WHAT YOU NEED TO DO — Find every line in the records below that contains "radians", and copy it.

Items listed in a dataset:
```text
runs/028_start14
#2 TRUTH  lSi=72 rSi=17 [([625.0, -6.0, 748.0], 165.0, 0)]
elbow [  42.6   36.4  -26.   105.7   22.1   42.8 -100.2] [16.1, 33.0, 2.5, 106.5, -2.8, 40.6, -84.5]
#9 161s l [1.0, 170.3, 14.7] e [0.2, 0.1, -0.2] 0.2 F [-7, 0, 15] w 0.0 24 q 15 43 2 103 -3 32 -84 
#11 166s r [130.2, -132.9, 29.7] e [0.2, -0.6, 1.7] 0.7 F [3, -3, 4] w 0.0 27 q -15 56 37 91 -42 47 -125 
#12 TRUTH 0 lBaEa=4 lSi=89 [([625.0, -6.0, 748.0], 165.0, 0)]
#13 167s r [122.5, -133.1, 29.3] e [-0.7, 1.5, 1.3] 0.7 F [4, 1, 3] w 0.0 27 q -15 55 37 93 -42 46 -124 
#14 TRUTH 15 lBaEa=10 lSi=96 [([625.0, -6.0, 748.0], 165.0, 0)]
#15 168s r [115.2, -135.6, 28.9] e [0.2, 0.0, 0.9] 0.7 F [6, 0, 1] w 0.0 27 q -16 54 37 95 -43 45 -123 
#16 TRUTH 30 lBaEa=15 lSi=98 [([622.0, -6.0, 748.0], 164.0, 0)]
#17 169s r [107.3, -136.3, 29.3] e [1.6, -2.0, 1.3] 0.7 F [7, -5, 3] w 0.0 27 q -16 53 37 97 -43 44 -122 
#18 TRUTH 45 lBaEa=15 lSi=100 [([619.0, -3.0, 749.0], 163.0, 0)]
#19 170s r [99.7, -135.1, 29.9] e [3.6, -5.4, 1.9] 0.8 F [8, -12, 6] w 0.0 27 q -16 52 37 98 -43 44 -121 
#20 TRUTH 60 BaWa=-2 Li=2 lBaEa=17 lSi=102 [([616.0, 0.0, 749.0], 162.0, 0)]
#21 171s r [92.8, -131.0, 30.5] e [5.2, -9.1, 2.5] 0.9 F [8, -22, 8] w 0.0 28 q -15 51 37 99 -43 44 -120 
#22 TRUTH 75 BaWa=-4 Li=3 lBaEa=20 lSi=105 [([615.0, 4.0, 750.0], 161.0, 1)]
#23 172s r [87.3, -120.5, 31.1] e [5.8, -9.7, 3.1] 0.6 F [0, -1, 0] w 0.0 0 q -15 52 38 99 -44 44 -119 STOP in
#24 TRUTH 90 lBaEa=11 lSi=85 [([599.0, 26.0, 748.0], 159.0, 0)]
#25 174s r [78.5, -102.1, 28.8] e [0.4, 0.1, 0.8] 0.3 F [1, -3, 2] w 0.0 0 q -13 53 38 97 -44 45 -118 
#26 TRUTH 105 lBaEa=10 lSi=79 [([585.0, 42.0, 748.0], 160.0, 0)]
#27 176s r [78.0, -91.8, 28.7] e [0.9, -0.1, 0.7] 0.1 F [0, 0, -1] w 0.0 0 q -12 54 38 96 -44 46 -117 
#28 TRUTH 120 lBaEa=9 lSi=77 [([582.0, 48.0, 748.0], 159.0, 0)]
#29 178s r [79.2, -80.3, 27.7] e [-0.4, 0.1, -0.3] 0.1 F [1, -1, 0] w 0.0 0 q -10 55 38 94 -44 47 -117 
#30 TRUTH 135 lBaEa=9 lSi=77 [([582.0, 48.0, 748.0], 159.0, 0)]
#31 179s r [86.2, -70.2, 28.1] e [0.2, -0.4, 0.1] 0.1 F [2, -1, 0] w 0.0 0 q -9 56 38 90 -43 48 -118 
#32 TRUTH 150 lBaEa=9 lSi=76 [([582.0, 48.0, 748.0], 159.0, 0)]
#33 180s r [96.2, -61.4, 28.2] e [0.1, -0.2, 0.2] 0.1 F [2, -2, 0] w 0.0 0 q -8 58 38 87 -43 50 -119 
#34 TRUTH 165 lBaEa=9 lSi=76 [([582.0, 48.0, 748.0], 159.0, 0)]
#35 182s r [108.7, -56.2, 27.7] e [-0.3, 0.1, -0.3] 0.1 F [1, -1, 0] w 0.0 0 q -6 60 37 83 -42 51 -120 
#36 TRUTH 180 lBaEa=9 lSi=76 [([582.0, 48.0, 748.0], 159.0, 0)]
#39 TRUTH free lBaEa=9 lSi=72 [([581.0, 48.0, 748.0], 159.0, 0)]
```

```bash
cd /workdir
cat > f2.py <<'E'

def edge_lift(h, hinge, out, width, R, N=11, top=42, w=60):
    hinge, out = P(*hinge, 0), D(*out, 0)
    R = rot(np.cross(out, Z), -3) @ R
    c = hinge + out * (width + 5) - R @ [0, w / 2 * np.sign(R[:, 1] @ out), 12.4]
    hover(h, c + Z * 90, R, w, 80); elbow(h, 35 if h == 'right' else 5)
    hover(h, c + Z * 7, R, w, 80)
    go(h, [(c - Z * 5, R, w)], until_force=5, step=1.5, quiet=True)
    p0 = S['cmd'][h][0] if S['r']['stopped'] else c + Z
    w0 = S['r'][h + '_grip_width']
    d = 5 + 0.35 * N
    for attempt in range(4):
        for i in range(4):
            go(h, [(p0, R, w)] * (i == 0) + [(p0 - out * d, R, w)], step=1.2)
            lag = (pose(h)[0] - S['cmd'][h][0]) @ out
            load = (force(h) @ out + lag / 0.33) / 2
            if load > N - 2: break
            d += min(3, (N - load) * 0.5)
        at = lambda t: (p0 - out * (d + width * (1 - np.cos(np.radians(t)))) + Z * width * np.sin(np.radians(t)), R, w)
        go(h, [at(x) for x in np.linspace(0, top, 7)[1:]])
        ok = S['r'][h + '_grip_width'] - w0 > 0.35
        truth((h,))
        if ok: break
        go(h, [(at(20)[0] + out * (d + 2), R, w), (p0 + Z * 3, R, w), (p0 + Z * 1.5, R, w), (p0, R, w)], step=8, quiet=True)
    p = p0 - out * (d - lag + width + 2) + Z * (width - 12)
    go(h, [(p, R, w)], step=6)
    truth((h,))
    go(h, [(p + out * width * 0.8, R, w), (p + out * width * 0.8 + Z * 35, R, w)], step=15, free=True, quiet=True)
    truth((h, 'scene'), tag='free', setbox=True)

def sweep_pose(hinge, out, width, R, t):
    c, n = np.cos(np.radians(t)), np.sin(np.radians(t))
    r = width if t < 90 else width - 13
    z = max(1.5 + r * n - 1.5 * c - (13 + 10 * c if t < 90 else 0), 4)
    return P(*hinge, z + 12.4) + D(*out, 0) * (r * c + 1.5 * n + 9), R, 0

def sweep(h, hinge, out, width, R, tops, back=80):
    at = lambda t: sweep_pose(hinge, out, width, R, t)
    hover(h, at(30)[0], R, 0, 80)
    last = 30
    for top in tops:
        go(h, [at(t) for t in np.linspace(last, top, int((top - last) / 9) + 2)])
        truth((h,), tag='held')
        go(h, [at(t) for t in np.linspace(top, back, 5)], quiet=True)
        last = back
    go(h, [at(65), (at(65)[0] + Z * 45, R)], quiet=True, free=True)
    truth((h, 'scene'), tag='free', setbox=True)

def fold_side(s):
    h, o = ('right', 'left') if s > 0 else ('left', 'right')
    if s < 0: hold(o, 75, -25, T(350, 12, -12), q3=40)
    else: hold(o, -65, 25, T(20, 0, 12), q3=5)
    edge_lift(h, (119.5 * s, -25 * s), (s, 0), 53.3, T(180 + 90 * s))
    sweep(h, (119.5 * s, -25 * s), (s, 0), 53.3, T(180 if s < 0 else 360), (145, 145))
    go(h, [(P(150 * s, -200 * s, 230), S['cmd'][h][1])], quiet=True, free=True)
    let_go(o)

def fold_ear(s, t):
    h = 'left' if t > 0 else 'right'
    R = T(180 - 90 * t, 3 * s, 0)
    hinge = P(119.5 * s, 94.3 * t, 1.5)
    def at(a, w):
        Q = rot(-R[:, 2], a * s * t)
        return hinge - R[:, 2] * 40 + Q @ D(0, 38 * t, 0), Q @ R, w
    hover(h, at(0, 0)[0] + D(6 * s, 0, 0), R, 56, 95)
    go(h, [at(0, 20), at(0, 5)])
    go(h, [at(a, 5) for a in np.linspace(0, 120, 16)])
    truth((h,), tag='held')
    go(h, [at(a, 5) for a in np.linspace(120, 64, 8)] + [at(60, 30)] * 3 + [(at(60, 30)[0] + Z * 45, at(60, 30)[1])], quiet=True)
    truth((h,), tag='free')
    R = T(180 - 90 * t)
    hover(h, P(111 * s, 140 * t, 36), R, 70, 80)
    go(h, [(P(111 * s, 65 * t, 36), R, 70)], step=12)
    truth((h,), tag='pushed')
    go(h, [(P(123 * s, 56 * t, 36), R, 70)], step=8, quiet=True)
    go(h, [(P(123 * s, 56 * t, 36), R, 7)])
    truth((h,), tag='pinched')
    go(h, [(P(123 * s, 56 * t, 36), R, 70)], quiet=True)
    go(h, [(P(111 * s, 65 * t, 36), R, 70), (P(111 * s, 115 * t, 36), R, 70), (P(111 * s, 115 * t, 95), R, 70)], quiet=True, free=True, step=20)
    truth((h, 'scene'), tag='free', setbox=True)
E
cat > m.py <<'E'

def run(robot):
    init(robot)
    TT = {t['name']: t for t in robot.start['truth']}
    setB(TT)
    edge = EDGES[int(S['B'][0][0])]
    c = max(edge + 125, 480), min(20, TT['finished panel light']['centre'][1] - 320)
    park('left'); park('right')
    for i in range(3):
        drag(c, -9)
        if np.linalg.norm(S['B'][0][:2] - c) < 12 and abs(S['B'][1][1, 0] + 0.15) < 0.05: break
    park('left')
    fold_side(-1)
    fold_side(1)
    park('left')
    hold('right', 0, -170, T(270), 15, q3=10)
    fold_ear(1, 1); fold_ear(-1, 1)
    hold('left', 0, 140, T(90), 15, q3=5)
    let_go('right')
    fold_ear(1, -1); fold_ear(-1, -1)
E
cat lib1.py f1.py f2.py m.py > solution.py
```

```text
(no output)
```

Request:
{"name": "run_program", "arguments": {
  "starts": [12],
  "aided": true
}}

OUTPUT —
        at = lambda t: (p0 - out * (d + width * (1 - np.cos(np.radians(t)))) + Z * width * np.sin(np.radians(t)), R, w)
    c, n = np.cos(np.radians(t)), np.sin(np.radians(t))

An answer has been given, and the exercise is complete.